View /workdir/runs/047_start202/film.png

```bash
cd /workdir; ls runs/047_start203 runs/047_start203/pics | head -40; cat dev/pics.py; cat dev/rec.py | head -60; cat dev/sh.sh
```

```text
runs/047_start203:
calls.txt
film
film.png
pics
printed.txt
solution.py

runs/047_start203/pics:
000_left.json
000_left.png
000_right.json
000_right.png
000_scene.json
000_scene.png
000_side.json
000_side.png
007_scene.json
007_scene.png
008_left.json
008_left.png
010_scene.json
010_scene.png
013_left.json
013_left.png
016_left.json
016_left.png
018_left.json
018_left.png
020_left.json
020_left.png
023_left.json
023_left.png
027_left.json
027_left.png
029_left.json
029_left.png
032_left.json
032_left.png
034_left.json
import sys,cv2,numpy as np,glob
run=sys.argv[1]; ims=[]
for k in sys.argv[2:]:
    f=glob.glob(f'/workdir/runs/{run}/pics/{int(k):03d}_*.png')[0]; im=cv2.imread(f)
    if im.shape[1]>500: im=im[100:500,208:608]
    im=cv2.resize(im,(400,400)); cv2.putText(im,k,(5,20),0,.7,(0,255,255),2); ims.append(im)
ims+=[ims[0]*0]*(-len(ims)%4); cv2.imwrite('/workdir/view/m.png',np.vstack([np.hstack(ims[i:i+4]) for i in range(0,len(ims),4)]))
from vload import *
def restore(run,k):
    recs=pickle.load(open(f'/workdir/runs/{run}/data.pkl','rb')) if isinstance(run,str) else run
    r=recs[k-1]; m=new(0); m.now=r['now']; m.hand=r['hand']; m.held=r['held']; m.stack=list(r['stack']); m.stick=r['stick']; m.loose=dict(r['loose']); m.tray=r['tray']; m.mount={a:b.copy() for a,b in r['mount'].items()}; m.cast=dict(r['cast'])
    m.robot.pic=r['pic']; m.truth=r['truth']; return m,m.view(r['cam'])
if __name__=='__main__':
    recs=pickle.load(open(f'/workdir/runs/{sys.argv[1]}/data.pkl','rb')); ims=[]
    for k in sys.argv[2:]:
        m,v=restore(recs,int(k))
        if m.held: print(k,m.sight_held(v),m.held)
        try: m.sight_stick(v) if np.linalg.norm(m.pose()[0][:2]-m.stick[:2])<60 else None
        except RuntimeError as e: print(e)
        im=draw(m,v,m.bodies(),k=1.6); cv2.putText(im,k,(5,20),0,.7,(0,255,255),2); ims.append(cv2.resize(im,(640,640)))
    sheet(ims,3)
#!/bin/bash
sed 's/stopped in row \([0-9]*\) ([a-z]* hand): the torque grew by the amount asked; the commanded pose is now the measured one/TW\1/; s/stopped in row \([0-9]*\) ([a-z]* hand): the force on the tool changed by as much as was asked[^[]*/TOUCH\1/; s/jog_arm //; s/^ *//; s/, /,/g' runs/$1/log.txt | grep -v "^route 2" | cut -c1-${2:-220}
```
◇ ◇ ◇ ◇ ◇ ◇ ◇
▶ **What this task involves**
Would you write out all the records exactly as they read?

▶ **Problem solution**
View /workdir/runs/047_start202/film.png

```bash
cd /workdir; ls runs/047_start203 runs/047_start203/pics | head -40; cat dev/pics.py; cat dev/rec.py | head -60; cat dev/sh.sh
```

```text
runs/047_start203:
calls.txt
film
film.png
pics
printed.txt
solution.py

runs/047_start203/pics:
000_left.json
000_left.png
000_right.json
000_right.png
000_scene.json
000_scene.png
000_side.json
000_side.png
007_scene.json
007_scene.png
008_left.json
008_left.png
010_scene.json
010_scene.png
013_left.json
013_left.png
016_left.json
016_left.png
018_left.json
018_left.png
020_left.json
020_left.png
023_left.json
023_left.png
027_left.json
027_left.png
029_left.json
029_left.png
032_left.json
032_left.png
034_left.json
import sys,cv2,numpy as np,glob
run=sys.argv[1]; ims=[]
for k in sys.argv[2:]:
    f=glob.glob(f'/workdir/runs/{run}/pics/{int(k):03d}_*.png')[0]; im=cv2.imread(f)
    if im.shape[1]>500: im=im[100:500,208:608]
    im=cv2.resize(im,(400,400)); cv2.putText(im,k,(5,20),0,.7,(0,255,255),2); ims.append(im)
ims+=[ims[0]*0]*(-len(ims)%4); cv2.imwrite('/workdir/view/m.png',np.vstack([np.hstack(ims[i:i+4]) for i in range(0,len(ims),4)]))
from vload import *
def restore(run,k):
    recs=pickle.load(open(f'/workdir/runs/{run}/data.pkl','rb')) if isinstance(run,str) else run
    r=recs[k-1]; m=new(0); m.now=r['now']; m.hand=r['hand']; m.held=r['held']; m.stack=list(r['stack']); m.stick=r['stick']; m.loose=dict(r['loose']); m.tray=r['tray']; m.mount={a:b.copy() for a,b in r['mount'].items()}; m.cast=dict(r['cast'])
    m.robot.pic=r['pic']; m.truth=r['truth']; return m,m.view(r['cam'])
if __name__=='__main__':
    recs=pickle.load(open(f'/workdir/runs/{sys.argv[1]}/data.pkl','rb')); ims=[]
    for k in sys.argv[2:]:
        m,v=restore(recs,int(k))
        if m.held: print(k,m.sight_held(v),m.held)
        try: m.sight_stick(v) if np.linalg.norm(m.pose()[0][:2]-m.stick[:2])<60 else None
        except RuntimeError as e: print(e)
        im=draw(m,v,m.bodies(),k=1.6); cv2.putText(im,k,(5,20),0,.7,(0,255,255),2); ims.append(cv2.resize(im,(640,640)))
    sheet(ims,3)
#!/bin/bash
sed 's/stopped in row \([0-9]*\) ([a-z]* hand): the torque grew by the amount asked; the commanded pose is now the measured one/TW\1/; s/stopped in row \([0-9]*\) ([a-z]* hand): the force on the tool changed by as much as was asked[^[]*/TOUCH\1/; s/jog_arm //; s/^ *//; s/, /,/g' runs/$1/log.txt | grep -v "^route 2" | cut -c1-${2:-220}
```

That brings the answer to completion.